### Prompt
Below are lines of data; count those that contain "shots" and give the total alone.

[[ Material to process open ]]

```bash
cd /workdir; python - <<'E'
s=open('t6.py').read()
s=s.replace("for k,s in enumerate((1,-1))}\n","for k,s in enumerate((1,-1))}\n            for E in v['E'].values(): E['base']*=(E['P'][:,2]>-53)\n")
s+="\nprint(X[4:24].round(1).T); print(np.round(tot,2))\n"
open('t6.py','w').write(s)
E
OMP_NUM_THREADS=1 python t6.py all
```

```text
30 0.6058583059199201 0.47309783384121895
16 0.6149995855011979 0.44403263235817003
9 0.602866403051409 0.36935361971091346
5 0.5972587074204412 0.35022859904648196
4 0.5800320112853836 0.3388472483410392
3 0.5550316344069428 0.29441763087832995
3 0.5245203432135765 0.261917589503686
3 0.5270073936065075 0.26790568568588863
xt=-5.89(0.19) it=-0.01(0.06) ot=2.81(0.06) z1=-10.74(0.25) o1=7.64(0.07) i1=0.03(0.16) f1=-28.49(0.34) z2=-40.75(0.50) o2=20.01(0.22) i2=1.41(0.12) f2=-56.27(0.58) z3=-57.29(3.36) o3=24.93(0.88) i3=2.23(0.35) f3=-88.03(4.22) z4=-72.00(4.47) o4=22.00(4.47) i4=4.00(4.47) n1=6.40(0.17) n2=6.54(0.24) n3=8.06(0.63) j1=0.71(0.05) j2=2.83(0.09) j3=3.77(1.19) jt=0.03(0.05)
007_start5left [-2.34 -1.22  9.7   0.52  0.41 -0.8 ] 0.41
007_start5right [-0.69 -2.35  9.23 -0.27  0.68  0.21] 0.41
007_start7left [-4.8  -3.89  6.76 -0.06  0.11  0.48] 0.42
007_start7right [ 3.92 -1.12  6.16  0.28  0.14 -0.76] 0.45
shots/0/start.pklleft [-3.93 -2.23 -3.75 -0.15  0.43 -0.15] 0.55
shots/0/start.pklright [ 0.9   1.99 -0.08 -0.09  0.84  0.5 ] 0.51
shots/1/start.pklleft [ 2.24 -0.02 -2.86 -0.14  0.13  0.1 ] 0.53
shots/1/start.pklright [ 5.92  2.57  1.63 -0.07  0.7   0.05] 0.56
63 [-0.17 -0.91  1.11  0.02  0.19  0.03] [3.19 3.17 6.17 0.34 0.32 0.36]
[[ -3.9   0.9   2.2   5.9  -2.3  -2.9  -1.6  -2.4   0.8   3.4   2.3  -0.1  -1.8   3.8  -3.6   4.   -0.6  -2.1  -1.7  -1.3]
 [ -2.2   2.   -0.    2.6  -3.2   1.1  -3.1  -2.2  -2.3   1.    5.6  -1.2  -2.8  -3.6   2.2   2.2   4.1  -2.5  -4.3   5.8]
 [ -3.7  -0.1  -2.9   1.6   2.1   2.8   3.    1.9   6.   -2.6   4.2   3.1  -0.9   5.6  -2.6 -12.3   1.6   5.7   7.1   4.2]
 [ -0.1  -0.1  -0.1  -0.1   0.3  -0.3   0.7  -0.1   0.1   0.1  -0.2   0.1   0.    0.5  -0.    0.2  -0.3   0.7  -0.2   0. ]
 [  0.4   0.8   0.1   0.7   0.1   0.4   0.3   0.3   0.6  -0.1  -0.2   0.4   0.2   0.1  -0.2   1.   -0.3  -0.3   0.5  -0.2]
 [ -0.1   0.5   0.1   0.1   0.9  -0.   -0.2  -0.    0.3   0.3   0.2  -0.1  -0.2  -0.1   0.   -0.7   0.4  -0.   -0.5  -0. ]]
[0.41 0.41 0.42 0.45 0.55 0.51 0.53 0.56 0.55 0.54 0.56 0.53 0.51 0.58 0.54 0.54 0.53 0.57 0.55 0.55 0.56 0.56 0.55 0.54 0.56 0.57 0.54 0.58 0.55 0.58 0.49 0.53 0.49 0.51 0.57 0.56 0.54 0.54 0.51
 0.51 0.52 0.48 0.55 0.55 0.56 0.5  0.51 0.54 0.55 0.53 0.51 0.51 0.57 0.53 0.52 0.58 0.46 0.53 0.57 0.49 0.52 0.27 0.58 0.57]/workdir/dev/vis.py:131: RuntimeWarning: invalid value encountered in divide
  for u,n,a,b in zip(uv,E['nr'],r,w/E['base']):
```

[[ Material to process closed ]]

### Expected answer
4